Seus jogos não prezam pelo uso de palavras. Por que enredos mínimos? Eu cresci na China, sem grande noção cultural sobre como as coisas funcionam no Japão ou nos Estados Unidos. Se eu fizesse jogos normais de console, eu não teria vantagem nesse aspecto. Tive que escolher coisas que poderiam ter apelo tanto para ocidentais quanto para orientais e achei que os roteiros enxutos cumpririam essa função. Eu também não uso palavras por ser péssimo em literatura. Eu não leio muito, eu não escrevo muito, mas sei que posso usar imagens e sons para me expressar, passando sentimentos e significados. Em Journey, busquei transmitir uma sensação de estranheza e de ser pequeno diante do mundo, para que todos pudessem interagir e cooperar.

Você disse que é péssimo em literatura, mas você constrói boas narrativas. Narrativa não é literatura. Narrativa é dominar o arco de intensidade das emoções. Isso nós sabemos fazer bem, ainda que sem palavras.Os jogos precisam de momentos catárticos? Todo artista, seja você um escritor, um cantor, um dançarino, um diretor, um músico, um designer de games, todos estão em busca do momento catártico porque é a única forma pela qual você pode tocar um adulto. Eu não diria que consegui isso em todos meus jogos, mas Flower e Journey foram feitos especificamente para provocar a catarse.

Seu nome de batismo é Xinghan e você adotou o nome Jenova em função de um personagem de Final Fantasy VII?
Meu melhor amigo se apelidou de Cloud (protagonista de FFVII). Nós fazíamos aula de inglês juntos e todos na sala tinham que criar um apelido. Eu tinha dificuldade para pronunciar Sephiroth (vilão de FFVII), então pensei sobre o que poderia fazer para superar esse amigo. Jenova tinha relação com a origem das células que Cloud e Sephiroth tinham. Cloud é uma espécie de clone de Sephiroth e ele, por sua vez, é uma espécie de filho de Jenova. Então, de certa forma, Jenova é a vó (ou vô) de Cloud. Achava isso muito legal (risos). Depois, fui pesquisar a real origem da palavra e vi que ela poderia significar “o novo Deus”. Claro, se eu soubesse disso antes, eu não teria escolhido o nome.

O que podemos esperar do seu próximo trabalho, agora que o contrato de sua devenvolvedora com a Sony acabou?
Já pensou em criar games para o console movido a Android, Ouya? Os criadores do Ouya fizeram contato comigo, para que eu promovesse o console – mas ele nem está disponível ainda. Assim que ele estiver no mercado e provar que tem força, claro, gostaremos de trabalhar com eles. Mas ele tem que existir primeiro.
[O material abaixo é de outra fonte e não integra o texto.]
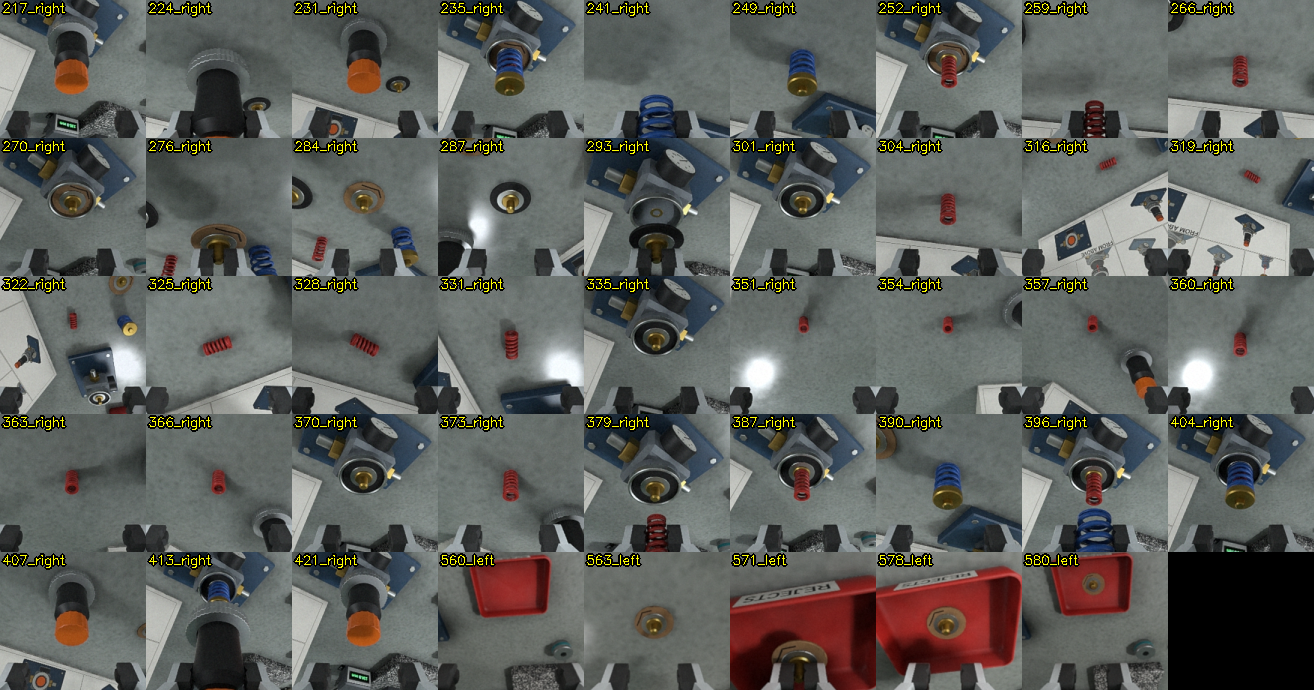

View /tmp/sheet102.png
Li que você considera que videogames ainda são muito caros. O que você pensa sobre pirataria?
Acho que a pirataria é justamente um sinal de que os jogos são muito caros. Mas a pirataria está começando a ser superada pela indústria por meio de demos e outros tipos de promoção, como os conteúdos exclusivos para download, os pacotes de jogos, entre outros. São opções com custos menores e maneiras mais flexíveis de pagar. Acho que isso tende a minimizar o problema da pirataria com o tempo.
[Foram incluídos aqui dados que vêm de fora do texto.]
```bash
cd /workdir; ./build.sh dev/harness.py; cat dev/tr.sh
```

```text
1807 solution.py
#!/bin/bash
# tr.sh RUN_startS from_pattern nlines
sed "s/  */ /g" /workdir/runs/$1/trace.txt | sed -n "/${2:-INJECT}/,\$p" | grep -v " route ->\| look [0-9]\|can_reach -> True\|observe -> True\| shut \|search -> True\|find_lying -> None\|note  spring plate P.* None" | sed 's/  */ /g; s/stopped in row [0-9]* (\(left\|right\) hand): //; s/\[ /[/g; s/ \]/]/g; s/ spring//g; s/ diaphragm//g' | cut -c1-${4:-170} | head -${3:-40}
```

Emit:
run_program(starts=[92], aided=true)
Uma vez você disse que a Sony tem jogos mais artísticos e adultos. Você acha que encontrará esse tipo de público agora que está fora da Sony? As pessoas já sabem quem é Jenova Chen? Essa notícia foi muito estúpida. Alguém da imprensa me mandou um e-mail perguntando o que eu tinha a dizer sobre a PSN, agora que nosso contrato com a Sony estava terminado. Eu queria dizer algo bom sobre nossa época com eles e ressaltei que eles se preocupam com esse lado artístico e maduro em jogos e, sendo assim, quem tinha acesso à PSN, teria mais chance de abraçar títulos como os nossos. Minha intenção era encorajar desenvolvedores que queriam fazer jogos dessa linha. Mas o jornalista apenas publicou algo como “Jenova Chen diz que PS3 tem mais títulos maduros que X360 e Wii”. Essa foi uma invenção ridícula.

O que você recomendaria de jogos clássicos para aqueles que gostam de Flower e Journey? Eu acho que é bom conhecer toda a história clássica dos videogames, coisas como Pac-Man e Mario, e coisas recentes como Shadow of the Colossus e ICO, que foram grandes influências para mim.

Mas essa é uma pergunta difícil, por não saber quem é o público exato de que estamos falando aqui. Às vezes, você está triste e quer consumir algo feliz. Há um leque incrível de produtos que você pode adquirir para isso. Você pode ir a um parque de diversões, você pode ouvir música feliz, você pode assistir a um seriado, até ler um livro de autoajuda. E certamente há algum jogo que você pode jogar para se sentir feliz – provavelmente Katamari Damacy (risos). Essa deve ser a felicidade pura se tratando de games, não é? Mas existem outras necessidades e desejos humanos de emoção. Algumas pessoas gostam de se sentir tristes, então há tragédias; outras gostam de ter pensamentos profundos sobre acontecimentos da vida real, então há documentários.

Portanto, acho que para recomendar algo para qualquer segmento de pessoas, é necessário saber pelo que estão famintos. Se for empolgação ou sensação de alcançar objetivos, acho que muito dos videogames modernos podem fornecer isso. Acho inclusive que para a sensação de alcançar objetivos, o videogame é o que há de melhor hoje em dia. Mas se for nostalgia, romance e drama, acho que o cinema ainda é uma linguagem mais forte nesse momento. Mas não é possível indicar algo para todos.

O que restou para você atingir a seguir em sua carreira? Eu nunca atingi o que eu queria. Nós começamos a “thatgamecompany” porque muitas pessoas nos escreviam pedindo que mostrássemos ao mundo o tipo de jogos que estávamos fazendo enquanto estudávamos. Isso ajudaria as pessoas a ver os games de forma diferente, não sendo limitados apenas a violência, sexualidade e competição. Sinto que ainda não cumpri esse dever – mudar a opinião do público sobre o que é videogame. Eu quero que qualquer pessoa possa enxergar videogames como algo com que ela possa se relacionar e ter na sua rotina.

E o que você produzirá a seguir para alcançar isso? Bom, eu não posso falar para você (risos). Mas sonho com um jogo a que o mundo inteiro, ou pelo menos a maior parte dele, tenha acesso e posso jogar comunitariamente.